Oui, à la fin, ça se termine bien entre eux et nous. Et sur l’angle dur idéologique : France ethnique ou France républicaine ?  Racisme ou antiracisme ? Le Pen ou Mélenchon ? Et c’est la raison pour laquelle la question du Premier ministre n’est pas d’abord une question de personne mais est d’abord et avant tout un enjeu idéologique et programmatique. J’ai dit hier sur France Info TV puis au Zawa Talk que je défendais la candidature de Jean-Luc Mélenchon à ce poste, je le redis. Non pas parce que j’aurais pour lui quelque affection particulière – j’en ai une, bien-sûr, puisque j’ai travaillé pendant 10 ans avec lui et qu’il est aujourd’hui un de mes amis, – mais parce que je le considère d’abord et avant tout comme le meilleur pour aller jusqu’au bout de ce que cet affrontement idéologique impose. Et parce que je le considère comme le plus fiable, en cas de victoire, pour appliquer jusqu’au bout et le plus vite possible le programme du Nouveau Front Populaire. Sa signature en bas d’un document a plus de valeur à mes yeux que celles d’autres personnes. On a le droit de ne pas être d’accord avec moi ; j’ai le droit de le penser et de le défendre comme option préférentielle. 

La clé de l’élection c’est la participation

Je dis une dernière chose. L’élection législative de 2024 ne se joue pas sur les reports de voix de l’élection européenne de 2024. Sauf à considérer qu’on ne veut pas de majorité pour le Nouveau Front Populaire, car les seuls reports de voix sont à notre désavantage. Non : ce sont les abstentionnistes de l’européenne qui tiennent dans leurs mains les clés du futur de notre pays et de notre peuple. Il faut bien sûr convaincre les électeurs de gauche de l’européenne de voter pour le Nouveau Front Populaire pour gagner. Mais il faut aussi et surtout convaincre les millions d’abstentionnistes du 9 juin d’être des votants le 30 juin et le 7 juillet. C’est l’avenir du pays qui se joue. Je crois que chacune et chacun l’a bien compris et que nous assisterons à un sursaut de mobilisations pour ces élections législatives comparées aux précédentes. 
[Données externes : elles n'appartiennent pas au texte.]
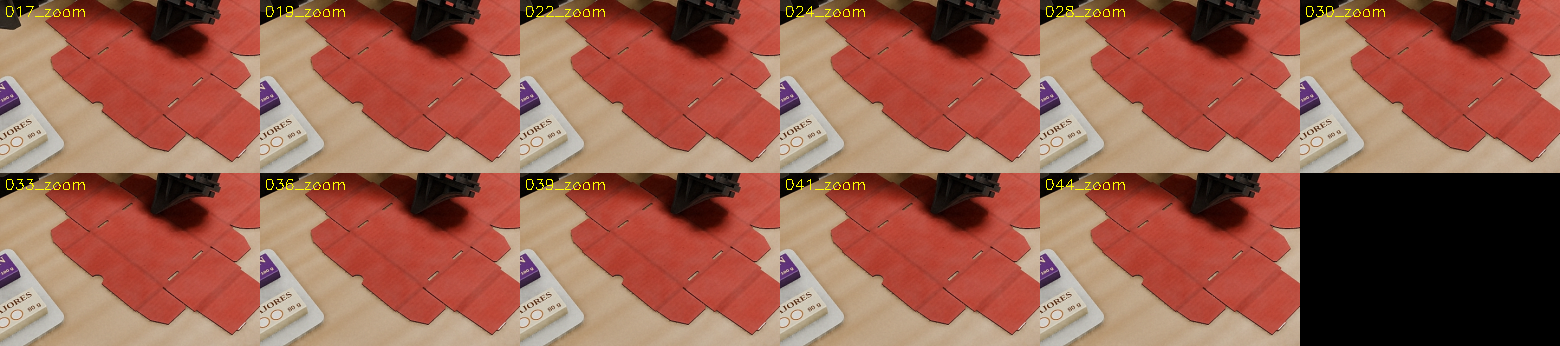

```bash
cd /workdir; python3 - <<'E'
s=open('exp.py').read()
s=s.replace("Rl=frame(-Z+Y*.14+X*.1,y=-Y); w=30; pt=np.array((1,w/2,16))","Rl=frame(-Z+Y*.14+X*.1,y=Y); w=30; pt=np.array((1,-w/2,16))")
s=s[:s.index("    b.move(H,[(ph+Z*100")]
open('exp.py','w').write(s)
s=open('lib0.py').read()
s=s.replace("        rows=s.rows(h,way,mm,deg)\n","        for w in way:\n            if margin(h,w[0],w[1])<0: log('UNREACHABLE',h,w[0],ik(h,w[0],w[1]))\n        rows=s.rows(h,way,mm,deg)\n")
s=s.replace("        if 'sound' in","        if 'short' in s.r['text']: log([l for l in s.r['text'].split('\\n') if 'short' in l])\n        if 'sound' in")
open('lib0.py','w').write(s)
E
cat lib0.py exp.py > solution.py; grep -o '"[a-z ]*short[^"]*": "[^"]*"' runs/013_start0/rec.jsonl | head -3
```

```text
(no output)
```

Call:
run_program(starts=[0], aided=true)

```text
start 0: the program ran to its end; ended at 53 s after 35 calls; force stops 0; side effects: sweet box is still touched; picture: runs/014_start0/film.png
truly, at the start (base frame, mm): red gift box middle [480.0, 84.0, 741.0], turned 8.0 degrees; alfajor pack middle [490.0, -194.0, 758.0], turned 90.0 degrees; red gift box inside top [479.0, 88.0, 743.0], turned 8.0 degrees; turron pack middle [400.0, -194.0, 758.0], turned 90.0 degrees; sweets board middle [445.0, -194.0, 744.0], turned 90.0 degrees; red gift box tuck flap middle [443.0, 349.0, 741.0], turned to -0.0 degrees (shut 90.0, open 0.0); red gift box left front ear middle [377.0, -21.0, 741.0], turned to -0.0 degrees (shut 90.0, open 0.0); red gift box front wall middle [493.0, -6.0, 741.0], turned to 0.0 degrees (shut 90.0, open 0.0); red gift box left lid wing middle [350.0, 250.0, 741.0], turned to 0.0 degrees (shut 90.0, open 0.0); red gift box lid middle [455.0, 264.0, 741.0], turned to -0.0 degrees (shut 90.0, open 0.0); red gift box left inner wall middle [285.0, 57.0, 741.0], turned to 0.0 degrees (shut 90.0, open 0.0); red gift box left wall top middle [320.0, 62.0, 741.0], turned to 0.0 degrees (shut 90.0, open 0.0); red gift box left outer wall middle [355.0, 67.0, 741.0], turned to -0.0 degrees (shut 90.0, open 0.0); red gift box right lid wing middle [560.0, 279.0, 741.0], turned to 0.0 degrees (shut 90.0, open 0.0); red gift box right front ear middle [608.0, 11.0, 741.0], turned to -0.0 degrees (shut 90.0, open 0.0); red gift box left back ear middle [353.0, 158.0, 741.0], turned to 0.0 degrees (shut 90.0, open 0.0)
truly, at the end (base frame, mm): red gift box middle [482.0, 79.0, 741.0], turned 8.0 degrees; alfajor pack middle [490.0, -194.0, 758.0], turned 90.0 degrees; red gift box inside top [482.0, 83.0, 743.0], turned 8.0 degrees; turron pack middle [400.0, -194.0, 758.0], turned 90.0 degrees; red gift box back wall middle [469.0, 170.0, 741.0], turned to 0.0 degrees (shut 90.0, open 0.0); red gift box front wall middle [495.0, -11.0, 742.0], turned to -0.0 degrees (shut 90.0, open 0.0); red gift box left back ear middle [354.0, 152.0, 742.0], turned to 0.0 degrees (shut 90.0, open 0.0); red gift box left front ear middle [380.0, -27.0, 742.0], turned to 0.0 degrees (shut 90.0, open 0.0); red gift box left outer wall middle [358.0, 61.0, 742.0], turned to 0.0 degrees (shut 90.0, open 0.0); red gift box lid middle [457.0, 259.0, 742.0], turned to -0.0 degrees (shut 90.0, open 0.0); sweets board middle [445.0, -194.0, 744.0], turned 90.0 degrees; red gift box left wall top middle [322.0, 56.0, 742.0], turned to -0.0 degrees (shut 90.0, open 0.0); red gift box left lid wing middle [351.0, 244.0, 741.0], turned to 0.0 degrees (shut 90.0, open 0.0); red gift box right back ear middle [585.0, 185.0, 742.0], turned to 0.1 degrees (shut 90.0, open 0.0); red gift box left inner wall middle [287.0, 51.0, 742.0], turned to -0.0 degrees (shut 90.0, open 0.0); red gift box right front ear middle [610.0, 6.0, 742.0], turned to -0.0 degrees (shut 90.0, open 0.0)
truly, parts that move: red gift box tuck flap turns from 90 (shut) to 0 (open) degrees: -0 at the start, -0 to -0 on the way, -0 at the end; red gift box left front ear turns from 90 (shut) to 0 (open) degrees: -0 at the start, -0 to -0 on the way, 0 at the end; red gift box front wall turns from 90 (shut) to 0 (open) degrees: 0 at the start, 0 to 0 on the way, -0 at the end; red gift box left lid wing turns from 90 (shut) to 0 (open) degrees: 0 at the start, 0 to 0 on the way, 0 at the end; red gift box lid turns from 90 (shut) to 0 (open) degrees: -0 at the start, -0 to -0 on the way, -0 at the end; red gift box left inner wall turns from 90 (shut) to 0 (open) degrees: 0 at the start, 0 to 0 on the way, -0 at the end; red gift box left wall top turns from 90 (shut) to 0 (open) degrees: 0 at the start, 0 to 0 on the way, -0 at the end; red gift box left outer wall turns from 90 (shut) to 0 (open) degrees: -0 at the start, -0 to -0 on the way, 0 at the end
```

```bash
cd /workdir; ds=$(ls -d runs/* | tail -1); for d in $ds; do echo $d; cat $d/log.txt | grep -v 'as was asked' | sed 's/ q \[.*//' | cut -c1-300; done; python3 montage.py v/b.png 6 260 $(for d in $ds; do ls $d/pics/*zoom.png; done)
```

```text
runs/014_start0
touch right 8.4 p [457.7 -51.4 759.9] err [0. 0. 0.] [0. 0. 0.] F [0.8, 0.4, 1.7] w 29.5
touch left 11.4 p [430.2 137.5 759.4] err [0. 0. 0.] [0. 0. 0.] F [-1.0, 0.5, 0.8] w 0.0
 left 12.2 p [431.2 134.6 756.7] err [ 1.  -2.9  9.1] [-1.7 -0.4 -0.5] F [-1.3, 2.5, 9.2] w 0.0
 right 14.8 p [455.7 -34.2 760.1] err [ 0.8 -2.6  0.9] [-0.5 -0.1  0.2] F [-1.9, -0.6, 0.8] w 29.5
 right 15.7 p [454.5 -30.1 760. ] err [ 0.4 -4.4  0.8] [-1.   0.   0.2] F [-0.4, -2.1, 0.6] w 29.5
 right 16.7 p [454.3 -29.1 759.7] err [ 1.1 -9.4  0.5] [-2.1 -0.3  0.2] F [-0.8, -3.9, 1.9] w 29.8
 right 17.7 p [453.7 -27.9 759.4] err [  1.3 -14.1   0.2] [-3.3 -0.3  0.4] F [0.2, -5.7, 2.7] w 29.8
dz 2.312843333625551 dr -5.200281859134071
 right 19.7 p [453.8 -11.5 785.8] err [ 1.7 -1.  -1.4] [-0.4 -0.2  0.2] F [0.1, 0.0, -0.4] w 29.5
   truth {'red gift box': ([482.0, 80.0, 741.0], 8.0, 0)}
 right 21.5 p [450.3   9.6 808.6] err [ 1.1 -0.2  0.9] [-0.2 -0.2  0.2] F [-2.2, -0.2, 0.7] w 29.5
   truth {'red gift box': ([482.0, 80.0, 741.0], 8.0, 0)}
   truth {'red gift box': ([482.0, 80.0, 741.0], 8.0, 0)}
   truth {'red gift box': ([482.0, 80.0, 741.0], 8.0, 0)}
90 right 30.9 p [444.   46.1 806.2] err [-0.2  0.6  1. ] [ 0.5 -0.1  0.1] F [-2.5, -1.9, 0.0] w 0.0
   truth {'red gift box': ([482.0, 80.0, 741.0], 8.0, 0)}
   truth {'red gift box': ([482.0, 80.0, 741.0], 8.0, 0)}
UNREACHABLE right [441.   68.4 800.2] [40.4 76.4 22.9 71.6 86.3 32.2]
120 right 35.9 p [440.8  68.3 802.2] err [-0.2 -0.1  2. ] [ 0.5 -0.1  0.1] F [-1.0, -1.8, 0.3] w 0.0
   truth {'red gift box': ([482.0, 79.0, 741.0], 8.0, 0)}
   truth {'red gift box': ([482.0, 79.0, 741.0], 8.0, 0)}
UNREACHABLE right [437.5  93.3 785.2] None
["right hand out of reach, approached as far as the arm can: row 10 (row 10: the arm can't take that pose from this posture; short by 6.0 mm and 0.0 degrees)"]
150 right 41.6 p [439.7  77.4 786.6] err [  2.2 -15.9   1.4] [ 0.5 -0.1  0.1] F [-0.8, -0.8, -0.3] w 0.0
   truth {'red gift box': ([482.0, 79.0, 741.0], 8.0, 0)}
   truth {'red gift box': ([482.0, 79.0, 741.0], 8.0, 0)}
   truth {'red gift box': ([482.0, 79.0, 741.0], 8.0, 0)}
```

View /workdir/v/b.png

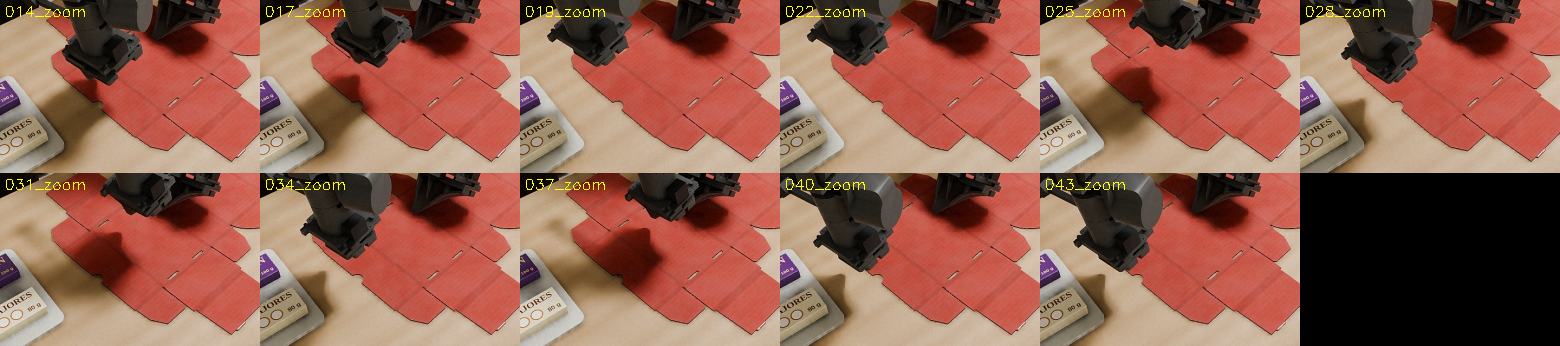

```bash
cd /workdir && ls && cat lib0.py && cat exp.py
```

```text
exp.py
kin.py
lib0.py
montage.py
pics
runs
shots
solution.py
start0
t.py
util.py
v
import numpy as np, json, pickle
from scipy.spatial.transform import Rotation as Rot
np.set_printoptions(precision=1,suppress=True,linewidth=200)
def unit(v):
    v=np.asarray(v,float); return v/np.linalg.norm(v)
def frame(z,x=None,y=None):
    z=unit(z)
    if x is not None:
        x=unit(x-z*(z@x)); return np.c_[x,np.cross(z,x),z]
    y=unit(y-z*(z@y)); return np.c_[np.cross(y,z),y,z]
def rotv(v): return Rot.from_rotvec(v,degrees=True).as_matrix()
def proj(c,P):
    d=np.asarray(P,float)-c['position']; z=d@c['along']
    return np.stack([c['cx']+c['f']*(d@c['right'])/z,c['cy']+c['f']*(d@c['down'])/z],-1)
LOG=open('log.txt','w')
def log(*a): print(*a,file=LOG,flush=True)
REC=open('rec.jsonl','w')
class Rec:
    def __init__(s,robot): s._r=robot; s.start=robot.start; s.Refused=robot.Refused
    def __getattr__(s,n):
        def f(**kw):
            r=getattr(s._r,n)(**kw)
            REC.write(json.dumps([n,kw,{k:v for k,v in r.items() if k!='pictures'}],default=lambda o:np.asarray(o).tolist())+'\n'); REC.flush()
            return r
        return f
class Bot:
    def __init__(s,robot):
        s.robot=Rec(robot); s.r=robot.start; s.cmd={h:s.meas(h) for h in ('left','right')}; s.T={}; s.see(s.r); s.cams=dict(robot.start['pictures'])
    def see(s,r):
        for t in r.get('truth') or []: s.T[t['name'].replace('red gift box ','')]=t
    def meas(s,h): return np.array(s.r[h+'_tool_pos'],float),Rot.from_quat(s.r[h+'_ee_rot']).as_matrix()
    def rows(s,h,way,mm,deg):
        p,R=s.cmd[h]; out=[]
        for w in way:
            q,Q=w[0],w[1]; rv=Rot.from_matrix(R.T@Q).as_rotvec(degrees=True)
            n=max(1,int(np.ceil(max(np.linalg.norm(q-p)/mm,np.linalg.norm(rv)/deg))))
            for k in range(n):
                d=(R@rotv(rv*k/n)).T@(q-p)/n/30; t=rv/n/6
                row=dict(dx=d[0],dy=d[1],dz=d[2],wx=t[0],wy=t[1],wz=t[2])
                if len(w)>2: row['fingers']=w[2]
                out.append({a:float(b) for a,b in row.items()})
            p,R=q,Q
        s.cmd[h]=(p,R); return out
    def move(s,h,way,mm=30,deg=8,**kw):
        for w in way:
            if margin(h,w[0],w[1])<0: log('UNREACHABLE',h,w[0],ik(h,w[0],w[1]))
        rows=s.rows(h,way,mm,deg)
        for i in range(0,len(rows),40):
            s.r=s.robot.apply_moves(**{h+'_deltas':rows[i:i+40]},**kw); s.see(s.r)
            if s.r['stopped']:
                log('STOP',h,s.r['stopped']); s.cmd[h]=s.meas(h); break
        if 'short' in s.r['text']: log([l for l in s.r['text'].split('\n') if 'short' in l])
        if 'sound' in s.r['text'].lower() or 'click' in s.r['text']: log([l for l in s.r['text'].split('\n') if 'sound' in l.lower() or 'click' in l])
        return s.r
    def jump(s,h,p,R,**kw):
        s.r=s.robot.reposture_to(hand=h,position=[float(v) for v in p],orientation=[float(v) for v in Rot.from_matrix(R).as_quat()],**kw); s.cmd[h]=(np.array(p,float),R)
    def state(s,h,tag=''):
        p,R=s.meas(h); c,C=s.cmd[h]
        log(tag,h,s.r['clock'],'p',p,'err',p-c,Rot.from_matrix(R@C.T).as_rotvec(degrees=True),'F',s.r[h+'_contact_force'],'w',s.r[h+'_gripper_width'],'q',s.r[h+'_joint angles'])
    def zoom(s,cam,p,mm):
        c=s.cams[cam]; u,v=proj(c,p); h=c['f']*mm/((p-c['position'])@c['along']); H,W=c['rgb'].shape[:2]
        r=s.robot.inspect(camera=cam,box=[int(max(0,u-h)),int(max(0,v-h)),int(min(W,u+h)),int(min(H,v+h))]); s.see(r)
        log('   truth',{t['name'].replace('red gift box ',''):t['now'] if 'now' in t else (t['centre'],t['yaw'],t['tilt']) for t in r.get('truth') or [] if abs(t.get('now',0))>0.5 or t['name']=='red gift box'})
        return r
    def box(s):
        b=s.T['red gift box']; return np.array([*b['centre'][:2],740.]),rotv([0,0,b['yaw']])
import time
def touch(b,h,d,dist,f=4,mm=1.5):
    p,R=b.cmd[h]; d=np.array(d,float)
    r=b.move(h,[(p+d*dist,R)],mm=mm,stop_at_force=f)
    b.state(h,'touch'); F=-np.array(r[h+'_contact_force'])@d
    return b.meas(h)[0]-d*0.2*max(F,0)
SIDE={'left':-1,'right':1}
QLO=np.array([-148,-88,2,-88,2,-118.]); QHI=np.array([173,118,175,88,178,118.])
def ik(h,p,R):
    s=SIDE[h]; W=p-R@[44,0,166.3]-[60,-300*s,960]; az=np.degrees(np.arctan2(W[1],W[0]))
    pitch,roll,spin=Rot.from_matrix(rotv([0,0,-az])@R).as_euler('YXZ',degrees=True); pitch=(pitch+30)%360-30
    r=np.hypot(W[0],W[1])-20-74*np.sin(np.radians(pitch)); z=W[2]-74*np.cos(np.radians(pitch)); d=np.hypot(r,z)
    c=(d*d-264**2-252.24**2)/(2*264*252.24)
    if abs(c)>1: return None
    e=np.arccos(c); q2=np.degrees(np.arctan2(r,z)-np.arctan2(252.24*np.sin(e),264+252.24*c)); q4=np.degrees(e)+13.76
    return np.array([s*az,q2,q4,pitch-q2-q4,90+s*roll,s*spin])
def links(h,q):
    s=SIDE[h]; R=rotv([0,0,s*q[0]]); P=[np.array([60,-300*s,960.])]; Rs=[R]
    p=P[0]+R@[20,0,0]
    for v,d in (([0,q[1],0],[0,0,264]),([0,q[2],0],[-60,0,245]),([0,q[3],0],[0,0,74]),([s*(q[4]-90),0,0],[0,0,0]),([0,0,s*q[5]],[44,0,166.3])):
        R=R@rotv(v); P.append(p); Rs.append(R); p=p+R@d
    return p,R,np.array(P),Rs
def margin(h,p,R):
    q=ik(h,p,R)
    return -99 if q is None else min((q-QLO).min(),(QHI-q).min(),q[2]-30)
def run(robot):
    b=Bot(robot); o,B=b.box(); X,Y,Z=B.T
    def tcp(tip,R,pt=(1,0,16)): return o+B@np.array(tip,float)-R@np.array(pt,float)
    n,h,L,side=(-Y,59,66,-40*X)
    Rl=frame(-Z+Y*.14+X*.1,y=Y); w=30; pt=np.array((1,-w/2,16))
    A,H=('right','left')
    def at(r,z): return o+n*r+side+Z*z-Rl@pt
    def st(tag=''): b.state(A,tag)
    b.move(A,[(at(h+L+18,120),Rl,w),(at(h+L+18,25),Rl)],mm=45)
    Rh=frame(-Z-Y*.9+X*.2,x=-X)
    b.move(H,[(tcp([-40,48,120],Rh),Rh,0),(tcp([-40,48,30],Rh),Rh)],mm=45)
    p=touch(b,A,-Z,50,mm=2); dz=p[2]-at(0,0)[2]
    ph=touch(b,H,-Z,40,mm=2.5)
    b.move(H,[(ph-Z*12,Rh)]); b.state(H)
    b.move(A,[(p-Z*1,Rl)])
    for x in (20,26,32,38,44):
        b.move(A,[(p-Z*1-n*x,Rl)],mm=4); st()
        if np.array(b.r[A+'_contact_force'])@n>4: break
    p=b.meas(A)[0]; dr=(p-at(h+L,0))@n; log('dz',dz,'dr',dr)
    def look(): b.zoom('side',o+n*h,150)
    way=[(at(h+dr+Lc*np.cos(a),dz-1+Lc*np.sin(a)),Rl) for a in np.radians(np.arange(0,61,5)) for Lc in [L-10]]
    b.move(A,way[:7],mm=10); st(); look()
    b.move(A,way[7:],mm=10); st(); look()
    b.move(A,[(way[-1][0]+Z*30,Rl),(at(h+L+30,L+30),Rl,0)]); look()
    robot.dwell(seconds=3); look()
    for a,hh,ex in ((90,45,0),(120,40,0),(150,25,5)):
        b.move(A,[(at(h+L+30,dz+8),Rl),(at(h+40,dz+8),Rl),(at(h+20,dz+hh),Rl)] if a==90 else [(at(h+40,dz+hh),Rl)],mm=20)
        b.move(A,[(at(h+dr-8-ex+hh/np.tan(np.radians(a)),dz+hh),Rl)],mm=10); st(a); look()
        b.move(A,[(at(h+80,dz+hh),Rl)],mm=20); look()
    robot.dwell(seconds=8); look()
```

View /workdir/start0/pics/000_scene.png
Je crois aussi qu’il y aura quelques surprises avec l’entrée en mouvement de millions de gens qui ne l’avaient pas fait dans l’étape précédente. Cette masse immense du peuple français qui n’a rien dit va parler. Peut-être pas en entier, peut-être pas complètement, mais il est certain qu’elle a des choses à dire. Je crois, pour ma part, que le peuple français a dans son cœur de puissants ressorts antiracistes et antifascistes. Et cela se résume en un mot : républicain. Et cela se résume en un bulletin de vote : Nouveau Front Populaire. 

J’en suis pour ma part convaincu : les 30 juin et 7 juillet, le peuple français peut écrire une grande et glorieuse nouvelle page de son Histoire nationale. Une de ces pages magnifiques qu’on apprendra à nos enfants et nos petits enfants en disant : « j’y étais, j’ai vécu ça, on l’a fait ». Le 9 juin, on a déjà fait beaucoup. Depuis, on a déplacé des montagnes. Il nous reste quelques jours pour obtenir la victoire. On la sent au bout de nos doigts. On peut presque la toucher. Alors, comme dirait le vieux, où que vous soyez et quelles qu’aient été les actions que vous ayez déjà menées jusqu’alors pour y parvenir… « faites mieux ! » Et demain nous chanterons enfin le temps des cerises.